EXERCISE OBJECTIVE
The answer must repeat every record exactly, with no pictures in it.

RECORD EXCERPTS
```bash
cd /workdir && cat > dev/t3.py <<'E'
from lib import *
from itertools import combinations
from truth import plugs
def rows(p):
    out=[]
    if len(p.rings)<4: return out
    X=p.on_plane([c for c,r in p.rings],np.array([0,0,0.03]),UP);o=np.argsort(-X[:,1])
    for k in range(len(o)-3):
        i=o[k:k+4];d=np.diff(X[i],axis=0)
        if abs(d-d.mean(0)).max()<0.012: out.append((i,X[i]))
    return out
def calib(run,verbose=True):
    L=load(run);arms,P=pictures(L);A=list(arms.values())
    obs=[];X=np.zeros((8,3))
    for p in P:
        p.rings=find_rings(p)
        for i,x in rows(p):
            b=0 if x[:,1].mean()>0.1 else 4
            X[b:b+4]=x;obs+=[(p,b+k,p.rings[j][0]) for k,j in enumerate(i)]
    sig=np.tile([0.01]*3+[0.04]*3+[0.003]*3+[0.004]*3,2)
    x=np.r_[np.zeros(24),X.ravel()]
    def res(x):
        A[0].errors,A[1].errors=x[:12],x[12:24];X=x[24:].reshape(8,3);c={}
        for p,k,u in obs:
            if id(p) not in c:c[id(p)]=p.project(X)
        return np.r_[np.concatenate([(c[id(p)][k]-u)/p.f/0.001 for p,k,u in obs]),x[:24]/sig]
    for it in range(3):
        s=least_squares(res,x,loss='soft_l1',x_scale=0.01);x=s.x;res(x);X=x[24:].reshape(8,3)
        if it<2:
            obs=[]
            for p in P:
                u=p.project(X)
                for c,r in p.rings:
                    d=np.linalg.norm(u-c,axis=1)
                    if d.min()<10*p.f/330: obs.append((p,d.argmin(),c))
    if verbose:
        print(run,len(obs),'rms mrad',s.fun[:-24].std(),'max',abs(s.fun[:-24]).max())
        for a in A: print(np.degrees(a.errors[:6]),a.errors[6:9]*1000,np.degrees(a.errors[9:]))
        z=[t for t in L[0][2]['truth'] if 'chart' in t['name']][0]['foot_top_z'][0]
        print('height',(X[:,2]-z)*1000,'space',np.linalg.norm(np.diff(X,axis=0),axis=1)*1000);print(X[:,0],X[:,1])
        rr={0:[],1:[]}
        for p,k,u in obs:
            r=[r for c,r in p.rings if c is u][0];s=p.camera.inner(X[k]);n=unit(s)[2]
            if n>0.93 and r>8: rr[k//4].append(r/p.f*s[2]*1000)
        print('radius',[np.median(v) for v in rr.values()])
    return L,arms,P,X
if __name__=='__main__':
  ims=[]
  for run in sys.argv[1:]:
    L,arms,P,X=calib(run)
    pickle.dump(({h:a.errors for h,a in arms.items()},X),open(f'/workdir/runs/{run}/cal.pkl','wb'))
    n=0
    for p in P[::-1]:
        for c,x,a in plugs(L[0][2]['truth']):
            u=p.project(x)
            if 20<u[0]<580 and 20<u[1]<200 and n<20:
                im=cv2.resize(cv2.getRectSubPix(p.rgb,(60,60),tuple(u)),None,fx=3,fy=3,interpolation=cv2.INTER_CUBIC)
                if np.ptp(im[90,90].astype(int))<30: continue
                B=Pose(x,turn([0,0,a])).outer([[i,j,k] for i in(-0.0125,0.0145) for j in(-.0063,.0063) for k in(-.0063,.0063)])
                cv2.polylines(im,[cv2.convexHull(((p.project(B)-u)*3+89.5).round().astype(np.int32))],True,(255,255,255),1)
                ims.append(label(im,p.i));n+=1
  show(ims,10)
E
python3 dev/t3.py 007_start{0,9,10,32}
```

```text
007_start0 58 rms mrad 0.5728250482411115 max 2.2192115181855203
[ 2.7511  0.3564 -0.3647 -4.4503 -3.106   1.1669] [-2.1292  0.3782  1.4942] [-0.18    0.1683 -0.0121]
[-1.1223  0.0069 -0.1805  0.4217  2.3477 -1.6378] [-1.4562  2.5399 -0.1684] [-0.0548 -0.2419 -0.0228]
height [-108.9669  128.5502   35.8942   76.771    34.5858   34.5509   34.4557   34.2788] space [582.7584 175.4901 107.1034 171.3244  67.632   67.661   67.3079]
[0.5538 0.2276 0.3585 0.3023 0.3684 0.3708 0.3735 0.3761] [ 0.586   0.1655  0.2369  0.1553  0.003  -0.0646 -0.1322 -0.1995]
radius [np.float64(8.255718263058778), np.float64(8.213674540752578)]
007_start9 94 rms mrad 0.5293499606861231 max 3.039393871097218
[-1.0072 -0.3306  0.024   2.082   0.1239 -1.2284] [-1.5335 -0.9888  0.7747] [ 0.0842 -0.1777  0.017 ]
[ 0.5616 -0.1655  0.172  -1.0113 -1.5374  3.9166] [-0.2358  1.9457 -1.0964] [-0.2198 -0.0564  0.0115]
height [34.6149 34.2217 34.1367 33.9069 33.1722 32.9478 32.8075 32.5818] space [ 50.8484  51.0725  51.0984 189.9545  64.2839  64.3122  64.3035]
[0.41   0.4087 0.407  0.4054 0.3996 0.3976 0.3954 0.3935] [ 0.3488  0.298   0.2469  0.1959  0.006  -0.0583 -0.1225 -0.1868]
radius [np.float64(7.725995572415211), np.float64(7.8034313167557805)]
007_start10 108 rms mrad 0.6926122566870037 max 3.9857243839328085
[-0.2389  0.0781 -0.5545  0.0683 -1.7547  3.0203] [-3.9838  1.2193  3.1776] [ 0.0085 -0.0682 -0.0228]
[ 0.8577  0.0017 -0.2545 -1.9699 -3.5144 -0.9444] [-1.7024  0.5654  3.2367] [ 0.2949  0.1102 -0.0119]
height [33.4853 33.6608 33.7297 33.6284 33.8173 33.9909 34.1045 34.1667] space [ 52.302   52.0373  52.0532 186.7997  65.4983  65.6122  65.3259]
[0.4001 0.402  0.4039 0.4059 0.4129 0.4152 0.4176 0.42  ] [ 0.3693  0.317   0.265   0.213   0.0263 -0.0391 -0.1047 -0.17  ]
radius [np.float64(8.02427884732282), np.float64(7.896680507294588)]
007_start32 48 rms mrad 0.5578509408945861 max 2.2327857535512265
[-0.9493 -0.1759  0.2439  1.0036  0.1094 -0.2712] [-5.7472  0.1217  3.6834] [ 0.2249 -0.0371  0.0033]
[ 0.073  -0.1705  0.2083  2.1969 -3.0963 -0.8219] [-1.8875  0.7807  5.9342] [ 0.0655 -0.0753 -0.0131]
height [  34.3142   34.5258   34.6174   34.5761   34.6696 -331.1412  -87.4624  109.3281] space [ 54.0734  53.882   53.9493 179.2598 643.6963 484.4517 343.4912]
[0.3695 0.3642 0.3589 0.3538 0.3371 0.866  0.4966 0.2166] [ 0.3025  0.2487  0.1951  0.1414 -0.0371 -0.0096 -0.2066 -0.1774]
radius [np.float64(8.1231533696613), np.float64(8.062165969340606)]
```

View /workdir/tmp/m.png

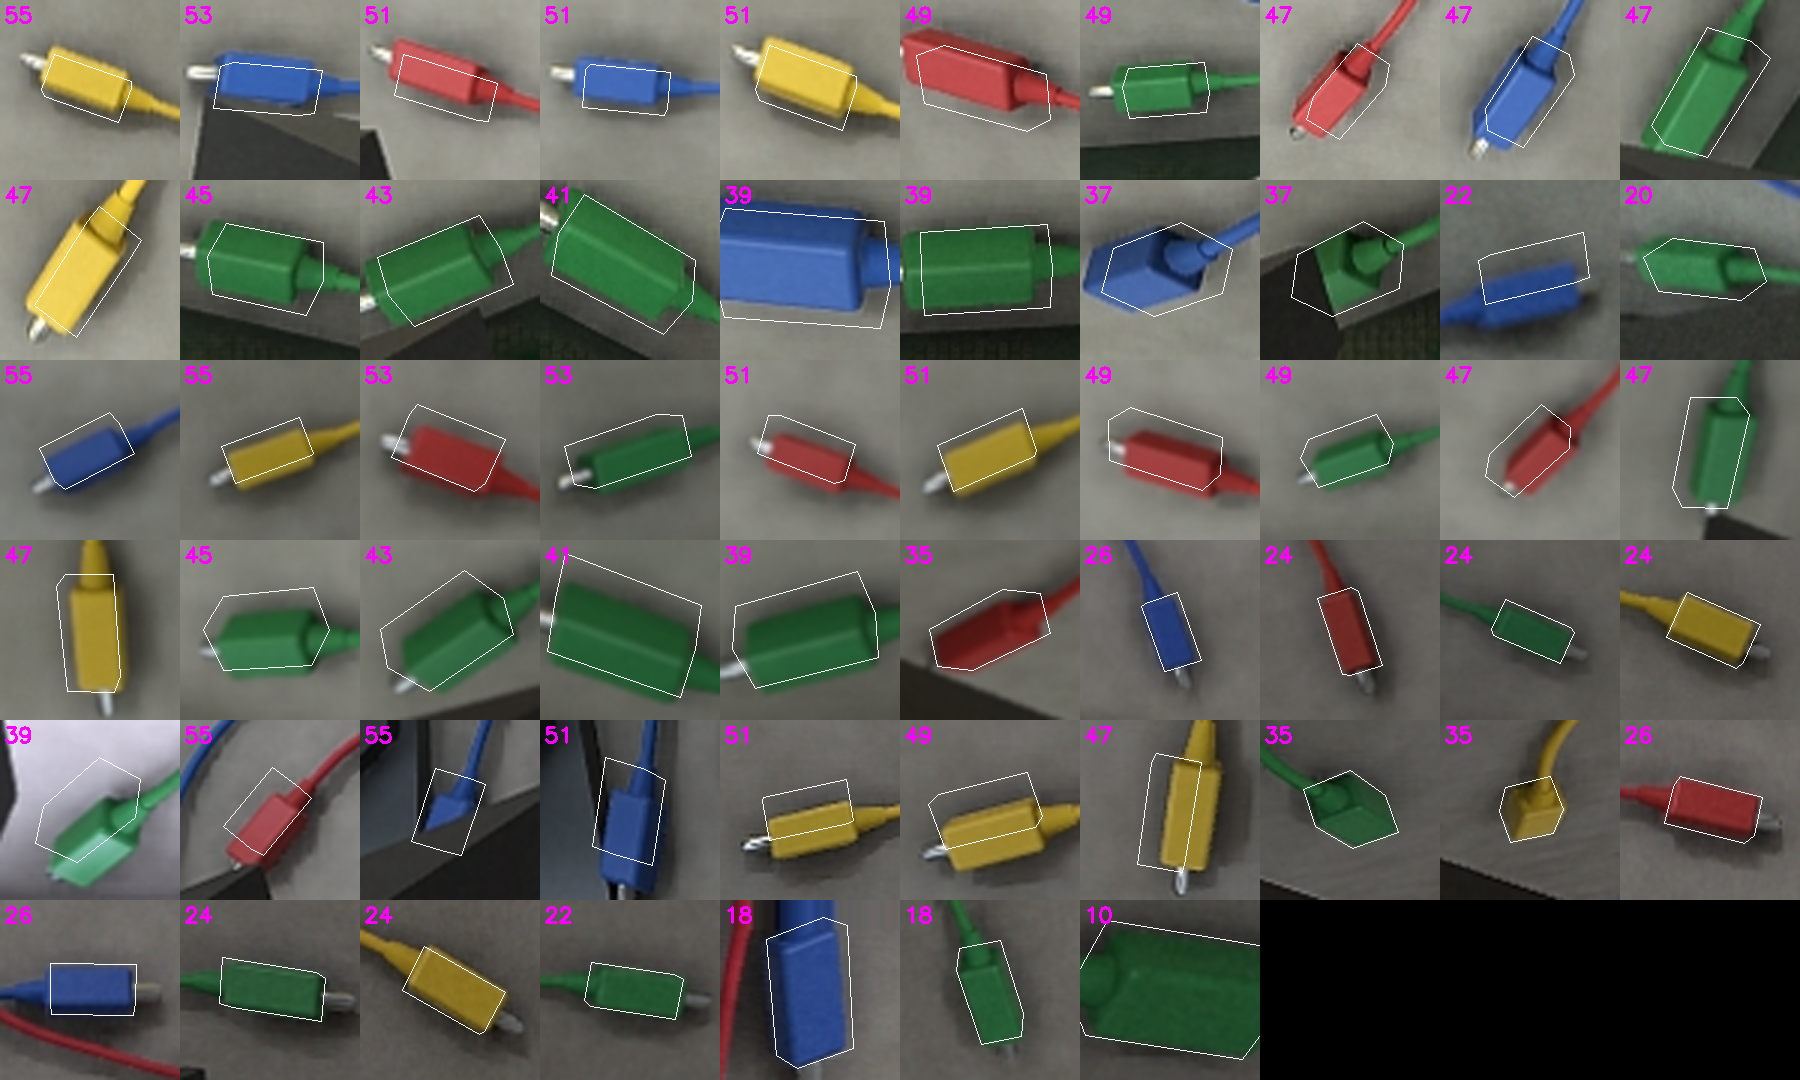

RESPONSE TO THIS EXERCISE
```bash
cd /workdir && cat > dev/t3.py <<'E'
from lib import *
from itertools import combinations
from truth import plugs
def rows(p):
    out=[]
    if len(p.rings)<4: return out
    X=p.on_plane([c for c,r in p.rings],np.array([0,0,0.03]),UP);o=np.argsort(-X[:,1])
    for k in range(len(o)-3):
        i=o[k:k+4];d=np.diff(X[i],axis=0)
        if abs(d-d.mean(0)).max()<0.012: out.append((i,X[i]))
    return out
def calib(run,verbose=True):
    L=load(run);arms,P=pictures(L);A=list(arms.values())
    obs=[];X=np.zeros((8,3))
    for p in P:
        p.rings=find_rings(p)
        for i,x in rows(p):
            b=0 if x[:,1].mean()>0.1 else 4
            X[b:b+4]=x;obs+=[(p,b+k,p.rings[j][0]) for k,j in enumerate(i)]
    sig=np.tile([0.01]*3+[0.04]*3+[0.003]*3+[0.004]*3,2)
    x=np.r_[np.zeros(24),X.ravel()]
    def res(x):
        A[0].errors,A[1].errors=x[:12],x[12:24];X=x[24:].reshape(8,3);c={}
        for p,k,u in obs:
            if id(p) not in c:c[id(p)]=p.project(X)
        return np.r_[np.concatenate([(c[id(p)][k]-u)/p.f/0.001 for p,k,u in obs]),x[:24]/sig]
    for it in range(3):
        s=least_squares(res,x,loss='soft_l1',x_scale=0.01);x=s.x;res(x);X=x[24:].reshape(8,3)
        if it<2:
            obs=[]
            for p in P:
                u=p.project(X)
                for c,r in p.rings:
                    d=np.linalg.norm(u-c,axis=1)
                    if d.min()<10*p.f/330: obs.append((p,d.argmin(),c))
    if verbose:
        print(run,len(obs),'rms mrad',s.fun[:-24].std(),'max',abs(s.fun[:-24]).max())
        for a in A: print(np.degrees(a.errors[:6]),a.errors[6:9]*1000,np.degrees(a.errors[9:]))
        z=[t for t in L[0][2]['truth'] if 'chart' in t['name']][0]['foot_top_z'][0]
        print('height',(X[:,2]-z)*1000,'space',np.linalg.norm(np.diff(X,axis=0),axis=1)*1000);print(X[:,0],X[:,1])
        rr={0:[],1:[]}
        for p,k,u in obs:
            r=[r for c,r in p.rings if c is u][0];s=p.camera.inner(X[k]);n=unit(s)[2]
            if n>0.93 and r>8: rr[k//4].append(r/p.f*s[2]*1000)
        print('radius',[np.median(v) for v in rr.values()])
    return L,arms,P,X
if __name__=='__main__':
  ims=[]
  for run in sys.argv[1:]:
    L,arms,P,X=calib(run)
    pickle.dump(({h:a.errors for h,a in arms.items()},X),open(f'/workdir/runs/{run}/cal.pkl','wb'))
    n=0
    for p in P[::-1]:
        for c,x,a in plugs(L[0][2]['truth']):
            u=p.project(x)
            if 20<u[0]<580 and 20<u[1]<200 and n<20:
                im=cv2.resize(cv2.getRectSubPix(p.rgb,(60,60),tuple(u)),None,fx=3,fy=3,interpolation=cv2.INTER_CUBIC)
                if np.ptp(im[90,90].astype(int))<30: continue
                B=Pose(x,turn([0,0,a])).outer([[i,j,k] for i in(-0.0125,0.0145) for j in(-.0063,.0063) for k in(-.0063,.0063)])
                cv2.polylines(im,[cv2.convexHull(((p.project(B)-u)*3+89.5).round().astype(np.int32))],True,(255,255,255),1)
                ims.append(label(im,p.i));n+=1
  show(ims,10)
E
python3 dev/t3.py 007_start{0,9,10,32}
```

```text
007_start0 58 rms mrad 0.5728250482411115 max 2.2192115181855203
[ 2.7511  0.3564 -0.3647 -4.4503 -3.106   1.1669] [-2.1292  0.3782  1.4942] [-0.18    0.1683 -0.0121]
[-1.1223  0.0069 -0.1805  0.4217  2.3477 -1.6378] [-1.4562  2.5399 -0.1684] [-0.0548 -0.2419 -0.0228]
height [-108.9669  128.5502   35.8942   76.771    34.5858   34.5509   34.4557   34.2788] space [582.7584 175.4901 107.1034 171.3244  67.632   67.661   67.3079]
[0.5538 0.2276 0.3585 0.3023 0.3684 0.3708 0.3735 0.3761] [ 0.586   0.1655  0.2369  0.1553  0.003  -0.0646 -0.1322 -0.1995]
radius [np.float64(8.255718263058778), np.float64(8.213674540752578)]
007_start9 94 rms mrad 0.5293499606861231 max 3.039393871097218
[-1.0072 -0.3306  0.024   2.082   0.1239 -1.2284] [-1.5335 -0.9888  0.7747] [ 0.0842 -0.1777  0.017 ]
[ 0.5616 -0.1655  0.172  -1.0113 -1.5374  3.9166] [-0.2358  1.9457 -1.0964] [-0.2198 -0.0564  0.0115]
height [34.6149 34.2217 34.1367 33.9069 33.1722 32.9478 32.8075 32.5818] space [ 50.8484  51.0725  51.0984 189.9545  64.2839  64.3122  64.3035]
[0.41   0.4087 0.407  0.4054 0.3996 0.3976 0.3954 0.3935] [ 0.3488  0.298   0.2469  0.1959  0.006  -0.0583 -0.1225 -0.1868]
radius [np.float64(7.725995572415211), np.float64(7.8034313167557805)]
007_start10 108 rms mrad 0.6926122566870037 max 3.9857243839328085
[-0.2389  0.0781 -0.5545  0.0683 -1.7547  3.0203] [-3.9838  1.2193  3.1776] [ 0.0085 -0.0682 -0.0228]
[ 0.8577  0.0017 -0.2545 -1.9699 -3.5144 -0.9444] [-1.7024  0.5654  3.2367] [ 0.2949  0.1102 -0.0119]
height [33.4853 33.6608 33.7297 33.6284 33.8173 33.9909 34.1045 34.1667] space [ 52.302   52.0373  52.0532 186.7997  65.4983  65.6122  65.3259]
[0.4001 0.402  0.4039 0.4059 0.4129 0.4152 0.4176 0.42  ] [ 0.3693  0.317   0.265   0.213   0.0263 -0.0391 -0.1047 -0.17  ]
radius [np.float64(8.02427884732282), np.float64(7.896680507294588)]
007_start32 48 rms mrad 0.5578509408945861 max 2.2327857535512265
[-0.9493 -0.1759  0.2439  1.0036  0.1094 -0.2712] [-5.7472  0.1217  3.6834] [ 0.2249 -0.0371  0.0033]
[ 0.073  -0.1705  0.2083  2.1969 -3.0963 -0.8219] [-1.8875  0.7807  5.9342] [ 0.0655 -0.0753 -0.0131]
height [  34.3142   34.5258   34.6174   34.5761   34.6696 -331.1412  -87.4624  109.3281] space [ 54.0734  53.882   53.9493 179.2598 643.6963 484.4517 343.4912]
[0.3695 0.3642 0.3589 0.3538 0.3371 0.866  0.4966 0.2166] [ 0.3025  0.2487  0.1951  0.1414 -0.0371 -0.0096 -0.2066 -0.1774]
radius [np.float64(8.1231533696613), np.float64(8.062165969340606)]
```

View /workdir/tmp/m.png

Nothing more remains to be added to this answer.